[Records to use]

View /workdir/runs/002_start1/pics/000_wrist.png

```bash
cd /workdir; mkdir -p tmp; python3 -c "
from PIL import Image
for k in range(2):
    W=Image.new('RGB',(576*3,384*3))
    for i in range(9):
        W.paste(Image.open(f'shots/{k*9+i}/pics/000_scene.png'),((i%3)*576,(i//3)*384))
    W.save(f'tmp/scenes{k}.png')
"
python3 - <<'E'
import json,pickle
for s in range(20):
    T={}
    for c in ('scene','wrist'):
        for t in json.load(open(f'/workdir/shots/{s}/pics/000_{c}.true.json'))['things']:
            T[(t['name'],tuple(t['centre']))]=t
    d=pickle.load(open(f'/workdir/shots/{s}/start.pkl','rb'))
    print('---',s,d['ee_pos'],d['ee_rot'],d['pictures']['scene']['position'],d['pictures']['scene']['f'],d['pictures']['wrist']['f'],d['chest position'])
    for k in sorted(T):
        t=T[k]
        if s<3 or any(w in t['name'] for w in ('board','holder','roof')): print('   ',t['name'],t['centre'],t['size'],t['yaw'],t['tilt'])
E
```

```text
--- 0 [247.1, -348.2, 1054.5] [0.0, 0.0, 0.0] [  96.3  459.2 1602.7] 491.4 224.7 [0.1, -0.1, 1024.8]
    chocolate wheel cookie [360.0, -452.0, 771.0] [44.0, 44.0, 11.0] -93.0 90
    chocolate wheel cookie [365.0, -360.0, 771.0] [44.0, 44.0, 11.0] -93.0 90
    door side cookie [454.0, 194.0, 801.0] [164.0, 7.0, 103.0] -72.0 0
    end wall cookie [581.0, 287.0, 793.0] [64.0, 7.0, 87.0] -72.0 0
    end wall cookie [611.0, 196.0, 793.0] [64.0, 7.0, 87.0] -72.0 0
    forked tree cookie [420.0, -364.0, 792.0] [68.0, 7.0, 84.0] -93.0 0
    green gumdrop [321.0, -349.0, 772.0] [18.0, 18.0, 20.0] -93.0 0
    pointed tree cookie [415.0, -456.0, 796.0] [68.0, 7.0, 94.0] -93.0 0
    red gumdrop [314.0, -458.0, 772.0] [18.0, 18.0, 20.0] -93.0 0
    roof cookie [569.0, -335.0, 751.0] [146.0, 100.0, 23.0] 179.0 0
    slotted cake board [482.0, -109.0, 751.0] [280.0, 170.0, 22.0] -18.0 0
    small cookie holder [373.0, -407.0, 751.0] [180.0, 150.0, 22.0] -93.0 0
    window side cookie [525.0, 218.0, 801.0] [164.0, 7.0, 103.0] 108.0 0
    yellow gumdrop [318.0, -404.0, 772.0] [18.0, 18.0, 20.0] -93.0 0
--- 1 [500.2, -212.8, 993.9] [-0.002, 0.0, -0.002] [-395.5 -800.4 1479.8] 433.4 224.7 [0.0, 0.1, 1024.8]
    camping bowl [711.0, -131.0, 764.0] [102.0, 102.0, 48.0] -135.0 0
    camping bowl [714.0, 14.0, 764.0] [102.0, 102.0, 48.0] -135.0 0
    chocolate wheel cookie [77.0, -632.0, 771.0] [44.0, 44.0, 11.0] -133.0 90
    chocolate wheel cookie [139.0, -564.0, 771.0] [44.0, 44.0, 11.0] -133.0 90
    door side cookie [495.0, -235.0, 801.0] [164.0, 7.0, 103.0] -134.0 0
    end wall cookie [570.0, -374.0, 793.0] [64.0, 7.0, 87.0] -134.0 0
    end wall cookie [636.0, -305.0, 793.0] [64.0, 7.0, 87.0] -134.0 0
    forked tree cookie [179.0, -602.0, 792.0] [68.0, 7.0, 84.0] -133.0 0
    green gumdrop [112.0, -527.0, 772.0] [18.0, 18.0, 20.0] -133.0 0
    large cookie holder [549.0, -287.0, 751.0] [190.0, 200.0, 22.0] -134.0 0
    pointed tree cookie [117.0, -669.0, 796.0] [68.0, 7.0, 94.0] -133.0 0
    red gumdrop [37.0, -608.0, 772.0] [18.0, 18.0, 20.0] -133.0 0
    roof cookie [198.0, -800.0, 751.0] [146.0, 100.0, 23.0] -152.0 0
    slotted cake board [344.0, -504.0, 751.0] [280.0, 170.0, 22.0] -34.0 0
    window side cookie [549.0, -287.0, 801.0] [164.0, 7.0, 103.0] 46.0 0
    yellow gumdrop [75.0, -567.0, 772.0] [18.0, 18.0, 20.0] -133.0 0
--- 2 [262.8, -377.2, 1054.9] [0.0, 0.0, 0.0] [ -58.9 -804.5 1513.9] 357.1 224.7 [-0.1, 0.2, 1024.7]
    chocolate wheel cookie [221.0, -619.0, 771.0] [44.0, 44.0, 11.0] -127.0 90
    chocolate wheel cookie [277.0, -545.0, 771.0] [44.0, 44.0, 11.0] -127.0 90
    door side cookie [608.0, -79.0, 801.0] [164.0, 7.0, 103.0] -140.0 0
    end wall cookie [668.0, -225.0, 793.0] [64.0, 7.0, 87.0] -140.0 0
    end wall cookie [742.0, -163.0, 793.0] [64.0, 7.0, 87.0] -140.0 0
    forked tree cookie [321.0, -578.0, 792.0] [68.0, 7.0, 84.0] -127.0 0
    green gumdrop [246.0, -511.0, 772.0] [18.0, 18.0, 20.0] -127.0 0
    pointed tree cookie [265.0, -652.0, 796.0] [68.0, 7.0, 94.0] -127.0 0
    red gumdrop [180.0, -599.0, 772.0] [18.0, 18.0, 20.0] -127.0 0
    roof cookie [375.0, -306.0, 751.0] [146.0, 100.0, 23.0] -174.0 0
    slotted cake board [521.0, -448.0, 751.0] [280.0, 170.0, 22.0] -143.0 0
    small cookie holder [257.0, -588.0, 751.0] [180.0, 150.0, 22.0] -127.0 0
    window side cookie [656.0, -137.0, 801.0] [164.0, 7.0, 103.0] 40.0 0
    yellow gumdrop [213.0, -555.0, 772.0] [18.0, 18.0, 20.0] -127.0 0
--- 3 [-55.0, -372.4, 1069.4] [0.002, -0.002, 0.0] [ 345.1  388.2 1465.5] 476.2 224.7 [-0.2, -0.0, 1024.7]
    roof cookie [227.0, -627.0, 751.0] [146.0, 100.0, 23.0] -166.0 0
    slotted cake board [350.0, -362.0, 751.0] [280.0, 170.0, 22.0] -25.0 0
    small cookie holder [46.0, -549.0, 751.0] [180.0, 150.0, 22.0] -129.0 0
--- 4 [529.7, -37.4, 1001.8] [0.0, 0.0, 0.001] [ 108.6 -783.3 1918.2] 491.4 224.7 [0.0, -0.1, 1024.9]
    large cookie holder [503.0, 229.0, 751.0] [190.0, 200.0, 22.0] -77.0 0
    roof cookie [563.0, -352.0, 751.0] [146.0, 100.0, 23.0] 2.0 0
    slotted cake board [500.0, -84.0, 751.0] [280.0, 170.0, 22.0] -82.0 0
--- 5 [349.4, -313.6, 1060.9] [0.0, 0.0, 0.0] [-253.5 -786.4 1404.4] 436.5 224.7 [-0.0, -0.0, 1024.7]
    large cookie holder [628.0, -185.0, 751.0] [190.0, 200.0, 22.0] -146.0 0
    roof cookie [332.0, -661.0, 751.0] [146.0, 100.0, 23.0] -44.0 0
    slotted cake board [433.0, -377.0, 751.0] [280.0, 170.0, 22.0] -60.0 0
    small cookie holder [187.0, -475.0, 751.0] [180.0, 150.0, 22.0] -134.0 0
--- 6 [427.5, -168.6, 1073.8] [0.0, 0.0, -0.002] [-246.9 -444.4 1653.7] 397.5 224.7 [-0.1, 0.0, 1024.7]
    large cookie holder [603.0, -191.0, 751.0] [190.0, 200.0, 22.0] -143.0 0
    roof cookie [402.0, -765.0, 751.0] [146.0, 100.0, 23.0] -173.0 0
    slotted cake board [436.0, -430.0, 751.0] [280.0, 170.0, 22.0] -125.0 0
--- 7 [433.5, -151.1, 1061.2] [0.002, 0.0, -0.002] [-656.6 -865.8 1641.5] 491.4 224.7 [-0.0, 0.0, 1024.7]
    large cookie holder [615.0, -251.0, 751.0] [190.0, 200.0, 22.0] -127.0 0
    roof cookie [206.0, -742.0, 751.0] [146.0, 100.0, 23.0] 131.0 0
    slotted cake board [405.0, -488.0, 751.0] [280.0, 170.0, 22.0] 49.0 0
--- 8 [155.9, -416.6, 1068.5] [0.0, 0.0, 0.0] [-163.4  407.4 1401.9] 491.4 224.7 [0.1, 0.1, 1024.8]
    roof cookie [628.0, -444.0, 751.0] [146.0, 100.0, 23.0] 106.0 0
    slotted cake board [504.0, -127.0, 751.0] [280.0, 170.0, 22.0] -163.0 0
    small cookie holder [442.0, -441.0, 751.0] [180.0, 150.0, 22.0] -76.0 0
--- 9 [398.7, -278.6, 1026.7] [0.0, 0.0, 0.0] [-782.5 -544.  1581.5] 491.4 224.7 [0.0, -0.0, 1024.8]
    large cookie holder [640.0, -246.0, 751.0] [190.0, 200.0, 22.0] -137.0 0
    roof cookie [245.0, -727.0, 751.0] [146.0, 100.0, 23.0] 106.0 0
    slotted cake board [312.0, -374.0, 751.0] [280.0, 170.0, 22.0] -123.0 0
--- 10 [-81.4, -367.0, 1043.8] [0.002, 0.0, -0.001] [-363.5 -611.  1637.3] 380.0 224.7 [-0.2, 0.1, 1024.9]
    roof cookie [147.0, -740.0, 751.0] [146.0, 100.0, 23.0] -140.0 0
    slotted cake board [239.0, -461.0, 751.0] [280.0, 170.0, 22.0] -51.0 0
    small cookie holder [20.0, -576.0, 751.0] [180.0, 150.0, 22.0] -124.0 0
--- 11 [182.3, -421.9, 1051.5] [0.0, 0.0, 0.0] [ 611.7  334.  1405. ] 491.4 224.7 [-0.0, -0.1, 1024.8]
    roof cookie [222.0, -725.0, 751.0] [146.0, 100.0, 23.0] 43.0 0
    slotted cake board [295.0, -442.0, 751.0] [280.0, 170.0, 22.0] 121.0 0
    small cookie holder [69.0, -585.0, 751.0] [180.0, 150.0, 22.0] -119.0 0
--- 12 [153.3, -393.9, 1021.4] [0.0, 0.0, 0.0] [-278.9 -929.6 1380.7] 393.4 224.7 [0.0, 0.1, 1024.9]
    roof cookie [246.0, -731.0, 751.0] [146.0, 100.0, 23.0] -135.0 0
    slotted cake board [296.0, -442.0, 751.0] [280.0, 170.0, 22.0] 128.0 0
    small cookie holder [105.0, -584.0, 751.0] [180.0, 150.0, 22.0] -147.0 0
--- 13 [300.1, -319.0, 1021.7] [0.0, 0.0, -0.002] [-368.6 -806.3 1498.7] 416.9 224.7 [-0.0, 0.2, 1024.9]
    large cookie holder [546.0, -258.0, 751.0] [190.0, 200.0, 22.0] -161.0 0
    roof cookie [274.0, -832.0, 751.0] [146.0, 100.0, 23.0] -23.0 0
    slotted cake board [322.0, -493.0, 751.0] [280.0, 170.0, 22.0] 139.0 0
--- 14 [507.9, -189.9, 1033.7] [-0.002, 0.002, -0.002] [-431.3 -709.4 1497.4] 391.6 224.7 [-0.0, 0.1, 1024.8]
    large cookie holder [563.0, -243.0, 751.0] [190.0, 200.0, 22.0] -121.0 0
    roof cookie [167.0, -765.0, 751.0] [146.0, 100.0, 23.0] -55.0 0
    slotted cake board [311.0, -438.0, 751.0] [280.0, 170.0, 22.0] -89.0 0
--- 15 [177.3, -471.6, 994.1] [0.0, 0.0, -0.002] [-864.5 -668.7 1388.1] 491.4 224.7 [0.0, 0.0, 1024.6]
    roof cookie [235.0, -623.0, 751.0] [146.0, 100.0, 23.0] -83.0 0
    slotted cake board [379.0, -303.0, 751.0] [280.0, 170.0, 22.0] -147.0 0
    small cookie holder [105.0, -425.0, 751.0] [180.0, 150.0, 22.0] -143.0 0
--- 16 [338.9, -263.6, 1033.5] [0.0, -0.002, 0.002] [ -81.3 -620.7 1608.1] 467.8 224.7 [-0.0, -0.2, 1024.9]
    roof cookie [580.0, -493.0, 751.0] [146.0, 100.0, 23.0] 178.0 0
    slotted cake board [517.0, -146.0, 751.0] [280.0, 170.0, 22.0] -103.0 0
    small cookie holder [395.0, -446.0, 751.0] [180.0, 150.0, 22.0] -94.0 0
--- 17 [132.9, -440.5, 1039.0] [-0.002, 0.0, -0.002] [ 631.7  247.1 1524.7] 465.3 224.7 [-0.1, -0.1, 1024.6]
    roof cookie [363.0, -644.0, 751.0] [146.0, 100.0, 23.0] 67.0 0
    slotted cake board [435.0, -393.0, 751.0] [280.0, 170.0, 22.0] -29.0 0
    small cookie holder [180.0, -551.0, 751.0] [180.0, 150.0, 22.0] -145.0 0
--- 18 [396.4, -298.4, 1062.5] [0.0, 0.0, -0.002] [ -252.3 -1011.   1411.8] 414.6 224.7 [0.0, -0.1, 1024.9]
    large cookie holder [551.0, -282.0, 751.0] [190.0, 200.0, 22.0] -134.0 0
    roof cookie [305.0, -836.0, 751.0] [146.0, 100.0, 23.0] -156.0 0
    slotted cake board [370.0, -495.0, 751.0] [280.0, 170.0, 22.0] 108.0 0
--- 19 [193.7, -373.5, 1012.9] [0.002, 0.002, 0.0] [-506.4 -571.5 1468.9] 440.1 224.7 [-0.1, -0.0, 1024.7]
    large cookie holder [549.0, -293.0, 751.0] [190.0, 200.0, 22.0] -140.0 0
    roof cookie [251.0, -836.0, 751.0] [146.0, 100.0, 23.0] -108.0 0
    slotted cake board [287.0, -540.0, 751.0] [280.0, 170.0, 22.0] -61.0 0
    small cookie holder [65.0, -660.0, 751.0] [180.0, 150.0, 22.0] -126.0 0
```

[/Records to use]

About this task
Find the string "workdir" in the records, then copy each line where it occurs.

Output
View /workdir/runs/002_start1/pics/000_wrist.png
cd /workdir; mkdir -p tmp; python3 -c "
        for t in json.load(open(f'/workdir/shots/{s}/pics/000_{c}.true.json'))['things']:
    d=pickle.load(open(f'/workdir/shots/{s}/start.pkl','rb'))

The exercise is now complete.